Here in Whittier, Dr. Lopez, the obstetrician, sees the trend up close. One of his appointments this morning was with Elianna Rivera-Jacobs, a 25-year-old second-generation Hispanic who is married to an African-American.
 

"Times are changing," said Ms. Rivera-Jacobs, who is expecting a girl. "My child is going to be mixed, and I feel there is good opportunity for her out there."
 

In suburbs like Whittier, where Hispanics, many of them well-to-do, now constitute a majority of the population, the demographic revolution has rallied many established Hispanics to shape the future.
 

One volunteer group here, the Hispanic Outreach Taskforce, held its annual advisory board meeting this week, at which Hispanic businesspeople, judges, public officials and educators took an oath to serve the area's growing Hispanic population.
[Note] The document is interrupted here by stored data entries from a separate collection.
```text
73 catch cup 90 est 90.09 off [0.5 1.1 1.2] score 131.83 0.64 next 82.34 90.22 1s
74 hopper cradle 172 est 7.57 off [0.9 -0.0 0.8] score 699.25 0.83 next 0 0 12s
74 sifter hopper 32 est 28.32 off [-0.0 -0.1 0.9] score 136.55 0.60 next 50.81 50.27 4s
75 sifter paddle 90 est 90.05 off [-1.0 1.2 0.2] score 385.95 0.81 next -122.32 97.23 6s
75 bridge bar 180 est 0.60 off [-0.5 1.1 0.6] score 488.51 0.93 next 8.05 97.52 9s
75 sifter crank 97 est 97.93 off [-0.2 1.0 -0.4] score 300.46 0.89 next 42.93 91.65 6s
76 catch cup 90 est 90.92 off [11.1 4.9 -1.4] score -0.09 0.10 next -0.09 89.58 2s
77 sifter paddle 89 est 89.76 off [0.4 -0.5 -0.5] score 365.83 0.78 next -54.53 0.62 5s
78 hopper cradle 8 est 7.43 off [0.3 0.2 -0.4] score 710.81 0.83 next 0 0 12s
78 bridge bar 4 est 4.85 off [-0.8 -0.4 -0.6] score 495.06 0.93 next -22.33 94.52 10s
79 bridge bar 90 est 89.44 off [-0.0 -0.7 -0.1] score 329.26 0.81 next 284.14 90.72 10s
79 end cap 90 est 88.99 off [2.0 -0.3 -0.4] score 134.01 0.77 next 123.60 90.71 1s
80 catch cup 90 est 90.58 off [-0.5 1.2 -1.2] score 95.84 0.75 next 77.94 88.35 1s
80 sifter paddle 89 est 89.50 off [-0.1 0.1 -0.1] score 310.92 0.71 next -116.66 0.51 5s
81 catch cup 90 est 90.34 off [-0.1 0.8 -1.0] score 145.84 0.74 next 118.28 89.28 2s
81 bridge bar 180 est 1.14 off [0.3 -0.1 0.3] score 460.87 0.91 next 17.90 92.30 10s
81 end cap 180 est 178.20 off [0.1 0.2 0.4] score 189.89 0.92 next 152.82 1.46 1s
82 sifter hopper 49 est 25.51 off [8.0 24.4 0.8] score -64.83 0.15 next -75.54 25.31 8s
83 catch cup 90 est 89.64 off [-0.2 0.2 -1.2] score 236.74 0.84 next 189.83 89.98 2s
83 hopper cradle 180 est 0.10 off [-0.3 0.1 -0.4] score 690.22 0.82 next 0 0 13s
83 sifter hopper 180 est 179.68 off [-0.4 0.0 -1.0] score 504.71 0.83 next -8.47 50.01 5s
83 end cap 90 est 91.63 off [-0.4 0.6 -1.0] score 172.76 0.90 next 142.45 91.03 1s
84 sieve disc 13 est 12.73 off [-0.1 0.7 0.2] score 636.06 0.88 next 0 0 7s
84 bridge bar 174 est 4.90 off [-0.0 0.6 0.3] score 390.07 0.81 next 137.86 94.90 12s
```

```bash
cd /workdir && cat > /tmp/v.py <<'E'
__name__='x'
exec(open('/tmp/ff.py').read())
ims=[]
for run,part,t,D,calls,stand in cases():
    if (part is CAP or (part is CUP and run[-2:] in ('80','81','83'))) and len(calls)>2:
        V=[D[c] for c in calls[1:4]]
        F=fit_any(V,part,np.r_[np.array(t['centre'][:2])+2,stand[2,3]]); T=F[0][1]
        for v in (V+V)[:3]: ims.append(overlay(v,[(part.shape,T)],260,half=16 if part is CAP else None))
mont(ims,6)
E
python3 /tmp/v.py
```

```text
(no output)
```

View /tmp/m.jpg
The group holds health fairs, offers college scholarships and assists teen-aged mothers.
 

Martin Ortiz, who recently retired as the director of the Center of Mexican-American Affairs at Whittier College, said the community efforts had made a big difference. When he arrived in Whittier as a student in 1947, the only Hispanic in his class, Mr. Ortiz said, he was stopped by someone on campus who asked what he was looking for.
 

"I said, `I am looking for an education,' " said Mr. Ortiz, who is now 83. "He looked at me with bewildered eyes."

This year, 320 Hispanics are among the college's 1,206 undergraduates. "Now the problem is different," Mr. Ortiz said. "You speak to those students in Spanish and they wonder what you are talking about."